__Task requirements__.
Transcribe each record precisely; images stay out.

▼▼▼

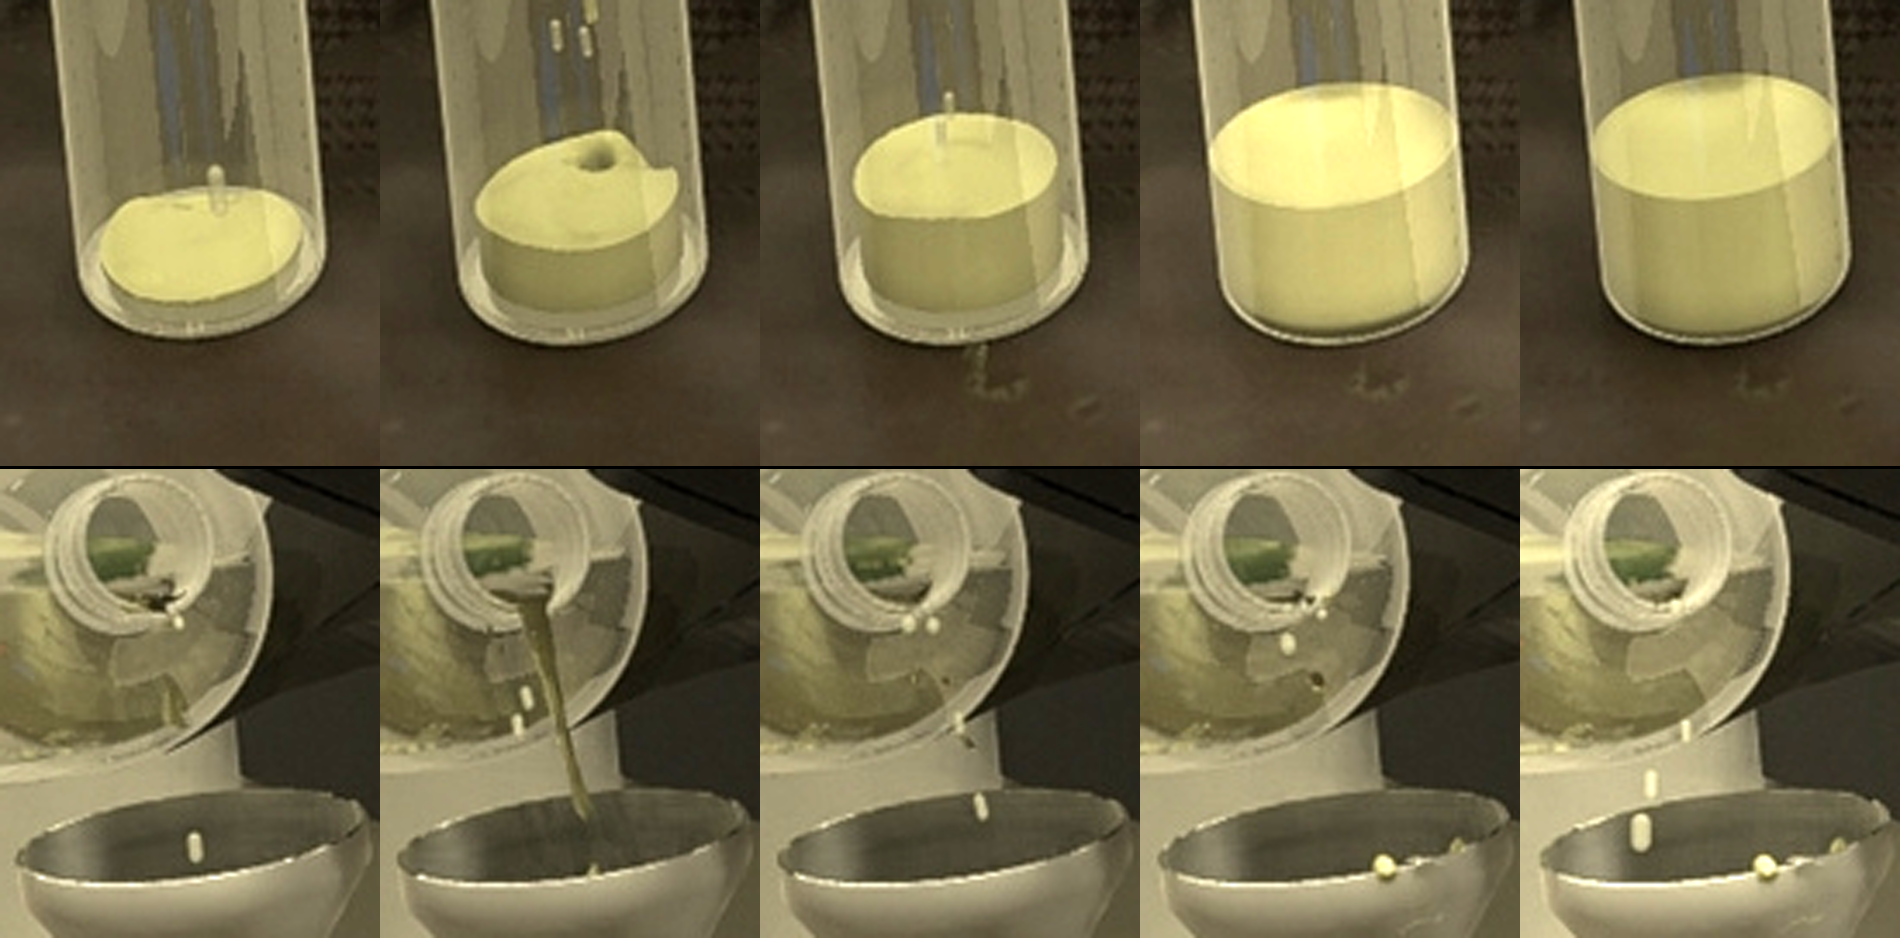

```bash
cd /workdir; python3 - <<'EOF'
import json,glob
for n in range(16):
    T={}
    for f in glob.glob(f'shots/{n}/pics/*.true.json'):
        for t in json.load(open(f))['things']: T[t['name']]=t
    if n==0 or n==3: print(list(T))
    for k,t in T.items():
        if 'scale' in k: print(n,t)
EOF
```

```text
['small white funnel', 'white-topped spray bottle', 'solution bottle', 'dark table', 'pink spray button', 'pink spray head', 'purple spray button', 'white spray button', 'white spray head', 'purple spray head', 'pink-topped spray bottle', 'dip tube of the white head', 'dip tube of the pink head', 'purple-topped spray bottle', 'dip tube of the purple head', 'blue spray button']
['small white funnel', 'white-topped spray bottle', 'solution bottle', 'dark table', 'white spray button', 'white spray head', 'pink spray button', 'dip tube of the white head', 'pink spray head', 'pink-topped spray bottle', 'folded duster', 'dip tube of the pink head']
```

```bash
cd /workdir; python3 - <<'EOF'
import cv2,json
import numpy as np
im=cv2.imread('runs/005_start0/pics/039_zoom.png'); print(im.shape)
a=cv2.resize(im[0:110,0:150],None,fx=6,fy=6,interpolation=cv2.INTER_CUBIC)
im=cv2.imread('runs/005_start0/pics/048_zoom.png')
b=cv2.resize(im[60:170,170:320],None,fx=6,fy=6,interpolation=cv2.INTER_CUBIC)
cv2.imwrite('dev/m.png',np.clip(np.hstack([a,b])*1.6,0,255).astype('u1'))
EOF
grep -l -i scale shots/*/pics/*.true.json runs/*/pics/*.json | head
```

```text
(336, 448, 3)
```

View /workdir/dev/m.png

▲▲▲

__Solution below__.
```bash
cd /workdir; python3 - <<'EOF'
import json,glob
for n in range(16):
    T={}
    for f in glob.glob(f'shots/{n}/pics/*.true.json'):
        for t in json.load(open(f))['things']: T[t['name']]=t
    if n==0 or n==3: print(list(T))
    for k,t in T.items():
        if 'scale' in k: print(n,t)
EOF
```

```text
['small white funnel', 'white-topped spray bottle', 'solution bottle', 'dark table', 'pink spray button', 'pink spray head', 'purple spray button', 'white spray button', 'white spray head', 'purple spray head', 'pink-topped spray bottle', 'dip tube of the white head', 'dip tube of the pink head', 'purple-topped spray bottle', 'dip tube of the purple head', 'blue spray button']
['small white funnel', 'white-topped spray bottle', 'solution bottle', 'dark table', 'white spray button', 'white spray head', 'pink spray button', 'dip tube of the white head', 'pink spray head', 'pink-topped spray bottle', 'folded duster', 'dip tube of the pink head']
```

```bash
cd /workdir; python3 - <<'EOF'
import cv2,json
import numpy as np
im=cv2.imread('runs/005_start0/pics/039_zoom.png'); print(im.shape)
a=cv2.resize(im[0:110,0:150],None,fx=6,fy=6,interpolation=cv2.INTER_CUBIC)
im=cv2.imread('runs/005_start0/pics/048_zoom.png')
b=cv2.resize(im[60:170,170:320],None,fx=6,fy=6,interpolation=cv2.INTER_CUBIC)
cv2.imwrite('dev/m.png',np.clip(np.hstack([a,b])*1.6,0,255).astype('u1'))
EOF
grep -l -i scale shots/*/pics/*.true.json runs/*/pics/*.json | head
```

```text
(336, 448, 3)
```

View /workdir/dev/m.png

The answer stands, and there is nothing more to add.